The STF, however, ruled this mechanism unconstitutional, arguing that it would affect public access to affordable medications and stifled competition. The decision was issued with prospective effect, meaning it primarily affected patents granted after the decision, but it also applied retroactively in cases concerning pharmaceutical products. This retroactive application sparked the current dispute, as companies seek clarity on whether their existing patent protections can be preserved.
Retroactive application of judicial decisions in patent law is a complex issue, as it can upend established expectations and business models built on long-standing legal interpretations. The companies argue that patents granted under the previous understanding should not be stripped of their extended protection. Doing so, as they contend, would infringe upon legal certainty and undermine investor confidence in Brazil. On the other hand, critics maintain that public interest in accessing affordable medication justifies revisiting the patent terms.
The pharmaceutical industry relies heavily on IP protections to recoup research and development costs. Drug discovery and testing are costly and time-consuming, and patent exclusivity is often the only incentive for companies to invest in developing new treatments. However, public health advocates argue that extended patent protection delays the entry of affordable generic drugs into the market, limiting access to essential medications for millions of Brazilians.

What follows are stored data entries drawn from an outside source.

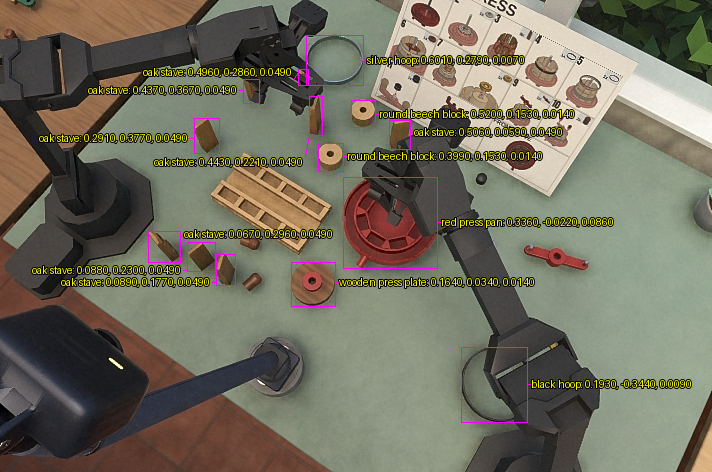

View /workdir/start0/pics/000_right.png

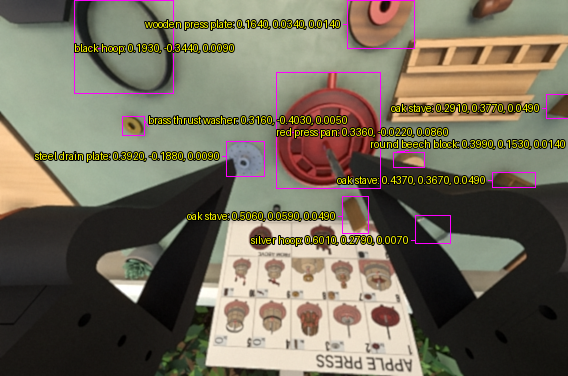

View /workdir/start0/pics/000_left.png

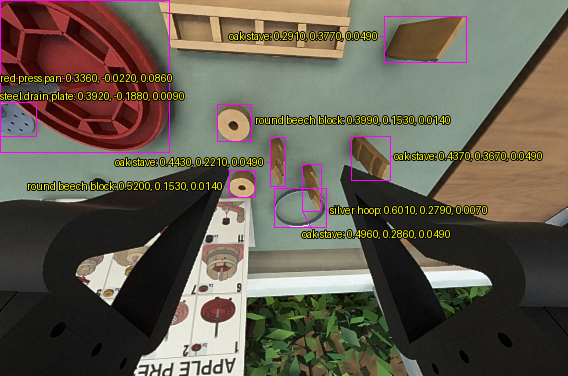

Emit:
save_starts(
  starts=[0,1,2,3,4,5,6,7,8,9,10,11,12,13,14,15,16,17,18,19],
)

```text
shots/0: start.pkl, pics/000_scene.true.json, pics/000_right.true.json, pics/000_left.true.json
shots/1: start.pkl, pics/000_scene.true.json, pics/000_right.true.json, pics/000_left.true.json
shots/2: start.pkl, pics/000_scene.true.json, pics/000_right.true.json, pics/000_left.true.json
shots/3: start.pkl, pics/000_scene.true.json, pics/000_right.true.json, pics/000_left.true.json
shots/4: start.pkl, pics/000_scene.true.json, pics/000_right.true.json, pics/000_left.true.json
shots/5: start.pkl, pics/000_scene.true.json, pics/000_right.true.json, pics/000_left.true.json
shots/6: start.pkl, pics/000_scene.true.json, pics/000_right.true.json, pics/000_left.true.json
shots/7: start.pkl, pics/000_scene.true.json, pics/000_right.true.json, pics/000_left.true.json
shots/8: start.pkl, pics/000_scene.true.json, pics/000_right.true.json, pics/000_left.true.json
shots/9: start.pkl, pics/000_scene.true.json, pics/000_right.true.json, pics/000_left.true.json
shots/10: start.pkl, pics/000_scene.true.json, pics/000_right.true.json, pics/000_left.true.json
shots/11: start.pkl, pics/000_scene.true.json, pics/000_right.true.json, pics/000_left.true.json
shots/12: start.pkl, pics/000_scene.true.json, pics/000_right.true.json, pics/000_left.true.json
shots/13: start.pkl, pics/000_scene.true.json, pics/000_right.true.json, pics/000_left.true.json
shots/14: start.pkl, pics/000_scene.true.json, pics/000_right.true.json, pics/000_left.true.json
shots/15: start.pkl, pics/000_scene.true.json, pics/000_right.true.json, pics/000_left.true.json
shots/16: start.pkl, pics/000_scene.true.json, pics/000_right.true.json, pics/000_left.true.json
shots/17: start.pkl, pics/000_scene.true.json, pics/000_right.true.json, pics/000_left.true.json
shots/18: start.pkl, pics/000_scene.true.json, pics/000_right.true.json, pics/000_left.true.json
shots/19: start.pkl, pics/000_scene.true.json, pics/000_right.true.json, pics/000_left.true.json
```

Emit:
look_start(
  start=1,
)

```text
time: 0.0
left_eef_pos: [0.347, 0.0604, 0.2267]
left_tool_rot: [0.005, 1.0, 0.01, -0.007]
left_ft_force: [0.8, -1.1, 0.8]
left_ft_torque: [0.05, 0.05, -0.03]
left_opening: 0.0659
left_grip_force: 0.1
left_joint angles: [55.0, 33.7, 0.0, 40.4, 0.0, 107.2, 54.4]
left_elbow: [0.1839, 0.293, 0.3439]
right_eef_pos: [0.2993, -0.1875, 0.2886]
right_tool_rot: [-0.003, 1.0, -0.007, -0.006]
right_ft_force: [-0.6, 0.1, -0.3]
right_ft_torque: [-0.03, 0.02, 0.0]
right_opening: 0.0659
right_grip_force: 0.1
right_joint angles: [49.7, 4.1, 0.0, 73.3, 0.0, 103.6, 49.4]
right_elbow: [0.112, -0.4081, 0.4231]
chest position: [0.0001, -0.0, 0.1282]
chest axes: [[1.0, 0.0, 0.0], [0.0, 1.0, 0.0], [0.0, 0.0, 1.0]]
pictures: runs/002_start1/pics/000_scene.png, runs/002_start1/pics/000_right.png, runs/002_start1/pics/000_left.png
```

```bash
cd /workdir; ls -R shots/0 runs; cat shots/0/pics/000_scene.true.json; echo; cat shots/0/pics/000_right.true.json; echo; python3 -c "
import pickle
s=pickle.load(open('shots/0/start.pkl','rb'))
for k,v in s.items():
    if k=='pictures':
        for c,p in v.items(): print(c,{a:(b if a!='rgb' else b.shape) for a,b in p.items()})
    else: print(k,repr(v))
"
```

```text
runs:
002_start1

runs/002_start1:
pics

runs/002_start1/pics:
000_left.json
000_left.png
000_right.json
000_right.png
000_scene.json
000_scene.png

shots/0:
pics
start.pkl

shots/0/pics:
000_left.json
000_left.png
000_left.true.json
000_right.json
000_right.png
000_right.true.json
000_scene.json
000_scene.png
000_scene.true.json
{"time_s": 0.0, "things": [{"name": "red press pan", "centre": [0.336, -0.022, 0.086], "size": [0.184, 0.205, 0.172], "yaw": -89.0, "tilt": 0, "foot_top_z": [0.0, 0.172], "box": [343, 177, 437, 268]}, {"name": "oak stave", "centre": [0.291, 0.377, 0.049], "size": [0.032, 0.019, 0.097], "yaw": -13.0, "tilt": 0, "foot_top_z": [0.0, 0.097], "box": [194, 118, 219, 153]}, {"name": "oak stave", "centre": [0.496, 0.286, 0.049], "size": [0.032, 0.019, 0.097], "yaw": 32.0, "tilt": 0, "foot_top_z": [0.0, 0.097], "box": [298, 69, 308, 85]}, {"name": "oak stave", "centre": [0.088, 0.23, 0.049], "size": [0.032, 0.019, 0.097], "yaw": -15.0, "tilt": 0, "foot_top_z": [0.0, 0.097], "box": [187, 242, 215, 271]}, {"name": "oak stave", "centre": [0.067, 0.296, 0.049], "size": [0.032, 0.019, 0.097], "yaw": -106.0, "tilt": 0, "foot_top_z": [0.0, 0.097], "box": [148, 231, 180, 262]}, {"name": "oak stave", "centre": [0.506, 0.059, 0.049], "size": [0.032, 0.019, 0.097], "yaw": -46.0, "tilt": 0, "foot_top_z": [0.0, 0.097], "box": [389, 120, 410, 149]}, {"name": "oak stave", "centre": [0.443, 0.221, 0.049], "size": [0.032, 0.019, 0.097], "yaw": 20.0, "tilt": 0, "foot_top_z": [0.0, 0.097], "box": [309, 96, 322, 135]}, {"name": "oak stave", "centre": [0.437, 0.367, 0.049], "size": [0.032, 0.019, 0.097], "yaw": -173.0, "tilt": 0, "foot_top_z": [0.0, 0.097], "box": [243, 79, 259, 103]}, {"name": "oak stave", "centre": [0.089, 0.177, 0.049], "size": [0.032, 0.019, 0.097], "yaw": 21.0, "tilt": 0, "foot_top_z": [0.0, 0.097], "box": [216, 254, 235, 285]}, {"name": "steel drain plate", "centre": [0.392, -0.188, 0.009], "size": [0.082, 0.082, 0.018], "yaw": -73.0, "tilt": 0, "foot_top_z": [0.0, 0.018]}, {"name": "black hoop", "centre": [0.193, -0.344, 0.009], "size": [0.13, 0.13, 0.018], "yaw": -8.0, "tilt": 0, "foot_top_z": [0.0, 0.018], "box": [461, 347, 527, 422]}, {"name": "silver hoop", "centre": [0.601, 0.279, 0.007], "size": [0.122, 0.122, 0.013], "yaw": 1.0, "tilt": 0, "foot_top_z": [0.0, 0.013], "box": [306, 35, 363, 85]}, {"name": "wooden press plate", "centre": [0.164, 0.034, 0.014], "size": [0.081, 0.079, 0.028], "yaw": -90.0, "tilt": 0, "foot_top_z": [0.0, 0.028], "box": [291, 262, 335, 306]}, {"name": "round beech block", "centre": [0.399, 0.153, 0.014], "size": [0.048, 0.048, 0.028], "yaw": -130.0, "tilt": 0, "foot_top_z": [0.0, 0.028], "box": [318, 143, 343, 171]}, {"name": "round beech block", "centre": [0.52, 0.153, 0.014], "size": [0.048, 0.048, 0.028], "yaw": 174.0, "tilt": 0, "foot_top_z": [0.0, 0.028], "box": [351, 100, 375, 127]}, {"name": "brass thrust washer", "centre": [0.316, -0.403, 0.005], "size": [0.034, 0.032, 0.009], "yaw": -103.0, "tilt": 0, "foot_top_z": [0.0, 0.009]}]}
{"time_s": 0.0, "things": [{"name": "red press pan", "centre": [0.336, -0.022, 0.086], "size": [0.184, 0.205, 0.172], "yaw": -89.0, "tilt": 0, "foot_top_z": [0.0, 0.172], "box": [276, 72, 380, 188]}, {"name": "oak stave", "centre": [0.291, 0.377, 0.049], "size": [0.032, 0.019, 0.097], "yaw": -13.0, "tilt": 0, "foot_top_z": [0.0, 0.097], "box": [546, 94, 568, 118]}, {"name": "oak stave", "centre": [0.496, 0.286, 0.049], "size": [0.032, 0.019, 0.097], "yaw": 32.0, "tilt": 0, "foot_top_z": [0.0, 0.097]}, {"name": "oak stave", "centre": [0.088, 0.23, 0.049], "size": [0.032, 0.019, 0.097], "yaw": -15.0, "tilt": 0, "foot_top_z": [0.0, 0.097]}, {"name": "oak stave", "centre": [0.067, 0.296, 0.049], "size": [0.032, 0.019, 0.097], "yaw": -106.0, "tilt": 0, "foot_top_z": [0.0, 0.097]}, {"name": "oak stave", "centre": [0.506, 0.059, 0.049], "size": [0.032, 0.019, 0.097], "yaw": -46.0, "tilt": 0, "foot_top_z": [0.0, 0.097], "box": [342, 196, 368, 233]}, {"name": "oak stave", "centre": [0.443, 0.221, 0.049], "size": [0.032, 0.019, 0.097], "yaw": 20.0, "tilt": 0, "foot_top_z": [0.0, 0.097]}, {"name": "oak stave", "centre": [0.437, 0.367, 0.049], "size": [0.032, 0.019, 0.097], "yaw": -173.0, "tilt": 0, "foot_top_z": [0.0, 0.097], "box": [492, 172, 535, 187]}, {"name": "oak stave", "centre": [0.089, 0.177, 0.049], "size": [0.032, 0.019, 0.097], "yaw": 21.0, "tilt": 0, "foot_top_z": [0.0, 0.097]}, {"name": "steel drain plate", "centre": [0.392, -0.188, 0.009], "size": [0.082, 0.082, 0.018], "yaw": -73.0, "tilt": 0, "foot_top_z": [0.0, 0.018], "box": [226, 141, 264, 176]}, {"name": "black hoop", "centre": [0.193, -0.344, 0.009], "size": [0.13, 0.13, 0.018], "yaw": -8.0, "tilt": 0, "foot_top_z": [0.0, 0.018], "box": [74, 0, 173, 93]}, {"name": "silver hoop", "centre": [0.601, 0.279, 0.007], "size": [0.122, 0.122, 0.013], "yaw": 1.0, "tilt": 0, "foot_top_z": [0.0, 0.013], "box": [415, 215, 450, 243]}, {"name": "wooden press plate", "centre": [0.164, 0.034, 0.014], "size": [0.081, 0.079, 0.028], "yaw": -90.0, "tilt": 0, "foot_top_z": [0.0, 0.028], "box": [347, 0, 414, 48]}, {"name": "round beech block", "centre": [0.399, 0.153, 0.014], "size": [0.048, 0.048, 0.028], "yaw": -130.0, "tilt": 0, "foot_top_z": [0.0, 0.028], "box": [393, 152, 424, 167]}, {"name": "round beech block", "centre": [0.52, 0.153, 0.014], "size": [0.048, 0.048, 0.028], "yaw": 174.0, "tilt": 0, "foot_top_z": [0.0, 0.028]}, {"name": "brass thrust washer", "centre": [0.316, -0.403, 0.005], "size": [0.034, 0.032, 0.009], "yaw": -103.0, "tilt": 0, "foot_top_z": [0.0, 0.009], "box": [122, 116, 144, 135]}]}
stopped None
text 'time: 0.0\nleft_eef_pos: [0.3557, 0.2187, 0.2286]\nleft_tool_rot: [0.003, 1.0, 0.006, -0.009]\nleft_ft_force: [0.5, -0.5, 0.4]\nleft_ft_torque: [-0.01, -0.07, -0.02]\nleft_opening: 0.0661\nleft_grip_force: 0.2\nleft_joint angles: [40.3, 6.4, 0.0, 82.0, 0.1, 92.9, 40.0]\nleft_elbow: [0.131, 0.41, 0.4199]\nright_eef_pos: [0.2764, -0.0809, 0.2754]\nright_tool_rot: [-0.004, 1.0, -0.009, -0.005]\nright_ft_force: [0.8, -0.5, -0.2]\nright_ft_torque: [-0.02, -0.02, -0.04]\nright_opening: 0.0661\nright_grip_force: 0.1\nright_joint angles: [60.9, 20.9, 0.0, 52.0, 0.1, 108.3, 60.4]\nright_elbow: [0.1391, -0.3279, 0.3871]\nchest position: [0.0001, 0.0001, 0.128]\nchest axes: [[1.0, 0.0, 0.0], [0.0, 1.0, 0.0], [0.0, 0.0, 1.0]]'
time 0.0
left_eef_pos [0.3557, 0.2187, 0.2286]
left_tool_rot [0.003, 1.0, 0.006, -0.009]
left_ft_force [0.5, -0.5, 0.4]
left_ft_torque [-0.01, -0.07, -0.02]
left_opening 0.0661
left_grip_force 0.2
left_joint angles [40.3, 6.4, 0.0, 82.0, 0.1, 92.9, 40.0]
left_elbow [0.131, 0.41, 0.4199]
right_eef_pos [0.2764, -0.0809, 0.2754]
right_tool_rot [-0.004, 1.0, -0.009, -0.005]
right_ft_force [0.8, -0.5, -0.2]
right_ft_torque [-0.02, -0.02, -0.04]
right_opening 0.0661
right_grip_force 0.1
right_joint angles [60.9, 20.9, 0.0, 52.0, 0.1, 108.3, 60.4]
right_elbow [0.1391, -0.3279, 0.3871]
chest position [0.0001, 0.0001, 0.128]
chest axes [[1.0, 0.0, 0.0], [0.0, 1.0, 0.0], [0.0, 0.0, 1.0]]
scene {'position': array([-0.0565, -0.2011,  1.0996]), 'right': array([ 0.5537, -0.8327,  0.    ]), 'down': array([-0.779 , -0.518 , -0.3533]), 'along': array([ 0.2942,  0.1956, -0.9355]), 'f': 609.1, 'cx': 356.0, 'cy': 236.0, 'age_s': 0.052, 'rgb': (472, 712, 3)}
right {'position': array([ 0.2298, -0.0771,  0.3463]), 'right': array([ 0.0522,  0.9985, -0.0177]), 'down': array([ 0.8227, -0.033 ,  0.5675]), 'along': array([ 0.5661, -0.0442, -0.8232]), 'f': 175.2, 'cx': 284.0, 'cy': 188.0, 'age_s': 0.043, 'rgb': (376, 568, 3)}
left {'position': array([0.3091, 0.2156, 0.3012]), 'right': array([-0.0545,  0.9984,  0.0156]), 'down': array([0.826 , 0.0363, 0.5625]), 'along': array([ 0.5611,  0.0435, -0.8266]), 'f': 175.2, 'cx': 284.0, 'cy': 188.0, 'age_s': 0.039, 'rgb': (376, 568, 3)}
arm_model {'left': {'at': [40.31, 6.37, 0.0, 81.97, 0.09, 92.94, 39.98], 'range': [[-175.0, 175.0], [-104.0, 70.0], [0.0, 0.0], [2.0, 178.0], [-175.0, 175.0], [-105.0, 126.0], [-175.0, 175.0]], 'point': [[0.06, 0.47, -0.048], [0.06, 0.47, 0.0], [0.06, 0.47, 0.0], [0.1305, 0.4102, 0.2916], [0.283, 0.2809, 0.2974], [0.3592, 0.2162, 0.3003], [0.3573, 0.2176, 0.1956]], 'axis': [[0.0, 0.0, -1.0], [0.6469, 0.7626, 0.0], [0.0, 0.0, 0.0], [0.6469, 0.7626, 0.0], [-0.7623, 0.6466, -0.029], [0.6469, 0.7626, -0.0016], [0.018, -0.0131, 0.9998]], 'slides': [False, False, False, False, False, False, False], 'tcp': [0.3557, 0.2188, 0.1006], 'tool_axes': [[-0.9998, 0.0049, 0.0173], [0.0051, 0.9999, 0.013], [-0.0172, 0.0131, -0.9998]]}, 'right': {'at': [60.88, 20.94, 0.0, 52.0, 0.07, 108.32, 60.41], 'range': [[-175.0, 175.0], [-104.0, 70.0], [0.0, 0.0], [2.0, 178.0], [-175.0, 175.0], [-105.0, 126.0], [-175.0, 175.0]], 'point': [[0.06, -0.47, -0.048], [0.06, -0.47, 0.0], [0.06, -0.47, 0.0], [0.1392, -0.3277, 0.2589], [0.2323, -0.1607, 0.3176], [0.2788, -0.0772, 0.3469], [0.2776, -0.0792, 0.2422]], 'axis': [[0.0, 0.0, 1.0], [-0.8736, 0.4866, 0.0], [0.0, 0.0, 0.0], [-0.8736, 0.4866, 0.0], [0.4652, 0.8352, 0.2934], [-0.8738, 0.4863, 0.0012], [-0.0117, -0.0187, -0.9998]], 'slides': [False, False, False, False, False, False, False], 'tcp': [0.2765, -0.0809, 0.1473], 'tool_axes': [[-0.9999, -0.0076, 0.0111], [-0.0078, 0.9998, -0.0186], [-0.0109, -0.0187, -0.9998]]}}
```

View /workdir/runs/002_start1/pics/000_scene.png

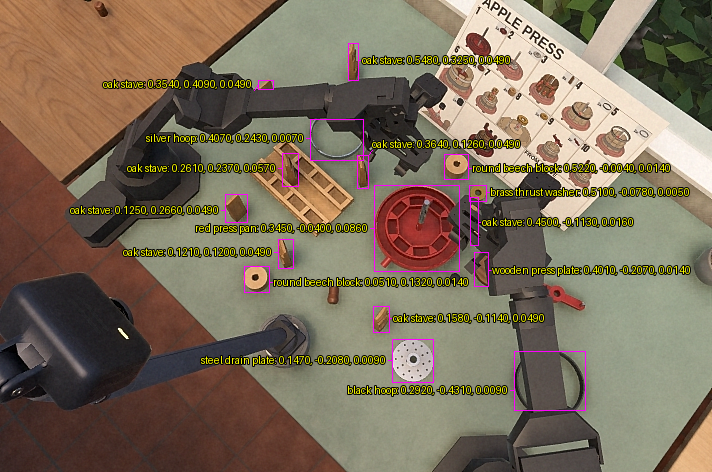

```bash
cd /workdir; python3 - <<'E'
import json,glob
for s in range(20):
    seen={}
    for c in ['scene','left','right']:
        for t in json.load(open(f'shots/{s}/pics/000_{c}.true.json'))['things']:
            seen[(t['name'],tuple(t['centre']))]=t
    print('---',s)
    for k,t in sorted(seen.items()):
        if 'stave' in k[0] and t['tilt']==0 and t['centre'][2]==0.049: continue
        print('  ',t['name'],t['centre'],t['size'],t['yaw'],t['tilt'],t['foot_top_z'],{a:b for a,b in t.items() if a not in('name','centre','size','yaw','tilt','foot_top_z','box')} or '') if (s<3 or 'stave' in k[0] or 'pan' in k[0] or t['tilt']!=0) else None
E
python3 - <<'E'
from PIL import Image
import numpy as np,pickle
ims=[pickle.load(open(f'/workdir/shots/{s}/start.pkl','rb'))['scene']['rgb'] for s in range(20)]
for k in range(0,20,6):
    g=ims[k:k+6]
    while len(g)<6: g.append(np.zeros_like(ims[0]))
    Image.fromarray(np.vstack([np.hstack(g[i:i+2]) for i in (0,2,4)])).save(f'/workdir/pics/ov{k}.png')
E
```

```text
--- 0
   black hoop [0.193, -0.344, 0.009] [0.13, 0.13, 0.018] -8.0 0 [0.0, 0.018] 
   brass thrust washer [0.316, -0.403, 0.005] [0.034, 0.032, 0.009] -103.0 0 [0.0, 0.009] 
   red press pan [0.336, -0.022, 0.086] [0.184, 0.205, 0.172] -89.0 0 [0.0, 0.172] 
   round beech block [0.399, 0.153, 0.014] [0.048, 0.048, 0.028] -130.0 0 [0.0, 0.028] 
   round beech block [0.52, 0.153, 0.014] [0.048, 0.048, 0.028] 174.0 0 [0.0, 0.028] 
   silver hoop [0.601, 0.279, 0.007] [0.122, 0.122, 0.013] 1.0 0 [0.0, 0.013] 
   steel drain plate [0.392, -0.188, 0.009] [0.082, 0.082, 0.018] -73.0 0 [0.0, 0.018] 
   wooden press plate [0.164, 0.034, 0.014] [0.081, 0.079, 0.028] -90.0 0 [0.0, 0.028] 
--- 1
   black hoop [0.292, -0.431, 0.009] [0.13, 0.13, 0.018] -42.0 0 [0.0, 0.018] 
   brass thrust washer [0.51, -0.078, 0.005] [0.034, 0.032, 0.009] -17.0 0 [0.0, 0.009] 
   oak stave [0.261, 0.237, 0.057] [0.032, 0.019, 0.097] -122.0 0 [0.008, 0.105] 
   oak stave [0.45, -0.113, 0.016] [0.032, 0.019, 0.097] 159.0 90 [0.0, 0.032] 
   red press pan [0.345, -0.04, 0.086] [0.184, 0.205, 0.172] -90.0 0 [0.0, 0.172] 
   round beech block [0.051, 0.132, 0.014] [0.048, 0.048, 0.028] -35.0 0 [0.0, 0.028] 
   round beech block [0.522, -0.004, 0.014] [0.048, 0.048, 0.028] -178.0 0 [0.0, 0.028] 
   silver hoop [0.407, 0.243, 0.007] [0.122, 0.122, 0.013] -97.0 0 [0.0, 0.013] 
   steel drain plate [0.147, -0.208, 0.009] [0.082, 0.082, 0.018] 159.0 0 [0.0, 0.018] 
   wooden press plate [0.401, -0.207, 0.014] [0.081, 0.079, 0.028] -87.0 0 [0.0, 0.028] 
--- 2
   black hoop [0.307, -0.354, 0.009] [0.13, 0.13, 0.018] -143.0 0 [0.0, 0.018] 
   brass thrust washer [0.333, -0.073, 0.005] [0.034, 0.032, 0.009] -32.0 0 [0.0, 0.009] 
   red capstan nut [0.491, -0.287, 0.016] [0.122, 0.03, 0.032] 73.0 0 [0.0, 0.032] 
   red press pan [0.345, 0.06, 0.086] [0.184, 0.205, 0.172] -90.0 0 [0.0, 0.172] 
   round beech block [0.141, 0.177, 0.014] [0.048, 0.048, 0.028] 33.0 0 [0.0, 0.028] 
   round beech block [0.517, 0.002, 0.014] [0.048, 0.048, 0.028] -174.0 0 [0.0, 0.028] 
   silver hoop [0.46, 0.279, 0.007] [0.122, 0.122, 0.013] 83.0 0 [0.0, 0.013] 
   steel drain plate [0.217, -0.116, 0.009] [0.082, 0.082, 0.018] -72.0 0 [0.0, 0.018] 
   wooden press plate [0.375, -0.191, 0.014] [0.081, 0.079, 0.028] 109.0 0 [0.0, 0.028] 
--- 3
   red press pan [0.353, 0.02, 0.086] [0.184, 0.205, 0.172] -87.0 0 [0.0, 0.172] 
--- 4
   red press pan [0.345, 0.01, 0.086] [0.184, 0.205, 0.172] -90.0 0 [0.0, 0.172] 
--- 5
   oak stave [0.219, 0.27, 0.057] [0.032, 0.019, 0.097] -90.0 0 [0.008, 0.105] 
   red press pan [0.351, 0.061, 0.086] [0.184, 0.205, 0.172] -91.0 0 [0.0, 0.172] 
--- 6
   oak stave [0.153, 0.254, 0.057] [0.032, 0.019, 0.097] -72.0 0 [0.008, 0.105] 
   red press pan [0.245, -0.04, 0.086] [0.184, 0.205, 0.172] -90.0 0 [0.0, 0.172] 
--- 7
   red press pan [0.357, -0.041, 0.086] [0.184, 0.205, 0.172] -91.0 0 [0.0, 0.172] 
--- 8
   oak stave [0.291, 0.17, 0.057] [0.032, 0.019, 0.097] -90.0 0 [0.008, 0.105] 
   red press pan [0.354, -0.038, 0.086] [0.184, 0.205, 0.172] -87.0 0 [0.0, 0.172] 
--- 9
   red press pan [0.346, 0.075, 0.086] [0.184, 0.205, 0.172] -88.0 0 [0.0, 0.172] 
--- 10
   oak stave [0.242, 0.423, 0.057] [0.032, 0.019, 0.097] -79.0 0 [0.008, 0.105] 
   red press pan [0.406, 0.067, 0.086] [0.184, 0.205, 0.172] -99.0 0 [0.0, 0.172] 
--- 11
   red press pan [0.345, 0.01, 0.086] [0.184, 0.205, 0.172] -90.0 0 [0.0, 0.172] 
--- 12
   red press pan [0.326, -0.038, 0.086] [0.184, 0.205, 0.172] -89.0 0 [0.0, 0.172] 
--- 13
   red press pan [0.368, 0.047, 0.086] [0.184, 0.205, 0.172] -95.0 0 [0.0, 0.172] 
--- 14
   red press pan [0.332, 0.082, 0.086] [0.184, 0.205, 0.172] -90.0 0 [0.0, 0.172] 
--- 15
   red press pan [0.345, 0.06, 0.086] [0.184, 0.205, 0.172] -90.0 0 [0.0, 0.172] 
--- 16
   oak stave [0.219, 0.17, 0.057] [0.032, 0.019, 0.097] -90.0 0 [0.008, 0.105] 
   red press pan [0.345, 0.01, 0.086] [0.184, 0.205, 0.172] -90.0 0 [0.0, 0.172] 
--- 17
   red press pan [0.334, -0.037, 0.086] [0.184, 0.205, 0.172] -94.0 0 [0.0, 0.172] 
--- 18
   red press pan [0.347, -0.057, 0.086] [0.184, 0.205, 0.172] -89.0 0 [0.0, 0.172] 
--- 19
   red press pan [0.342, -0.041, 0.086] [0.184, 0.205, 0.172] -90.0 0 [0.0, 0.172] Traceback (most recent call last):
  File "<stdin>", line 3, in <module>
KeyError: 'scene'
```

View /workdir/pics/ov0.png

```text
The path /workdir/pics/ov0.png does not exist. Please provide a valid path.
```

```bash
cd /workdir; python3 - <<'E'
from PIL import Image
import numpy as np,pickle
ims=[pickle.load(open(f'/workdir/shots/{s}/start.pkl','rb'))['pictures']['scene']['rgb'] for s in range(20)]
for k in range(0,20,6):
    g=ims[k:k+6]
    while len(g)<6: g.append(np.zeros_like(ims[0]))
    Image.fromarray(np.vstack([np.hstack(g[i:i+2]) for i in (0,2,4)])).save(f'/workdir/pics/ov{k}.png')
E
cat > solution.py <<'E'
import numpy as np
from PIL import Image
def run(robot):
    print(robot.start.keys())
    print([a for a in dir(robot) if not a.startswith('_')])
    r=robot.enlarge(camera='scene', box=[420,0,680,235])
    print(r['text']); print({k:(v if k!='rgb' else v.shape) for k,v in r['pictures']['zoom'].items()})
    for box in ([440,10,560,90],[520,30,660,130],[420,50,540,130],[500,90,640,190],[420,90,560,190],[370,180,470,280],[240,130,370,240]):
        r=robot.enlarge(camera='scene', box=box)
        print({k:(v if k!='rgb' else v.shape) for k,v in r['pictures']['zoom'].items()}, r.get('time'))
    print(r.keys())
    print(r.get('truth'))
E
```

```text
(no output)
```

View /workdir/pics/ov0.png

The BPTO plays a central role in this dispute. As the responsible bureau for patent administration, it must navigate a challenging legal landscape to reconcile the STF’s decision with the pharmaceutical industry’s reliance on patent protections. Since the ruling, the BPTO has been cautious in handling pharmaceutical patents that were previously subject to extended terms, awaiting further judicial clarification.
For the pharmaceutical companies, this dispute will set a significant precedent for IP policies. A ruling favoring retroactive reduction of patent terms could open the door to more generic competition, but it may also discourage foreign investment in the country. A decision favoring patent holders could ensure a stable business environment but risk backlash over drug pricing and access.
As a BRICS member, Brazil often takes a unique approach to balancing IP protections with public health needs, and this case exemplifies it. Global pharmaceutical companies are closely monitoring the handling of this case, as it could prompt similar challenges in other countries where patent term extensions are granted to offset regulatory delays.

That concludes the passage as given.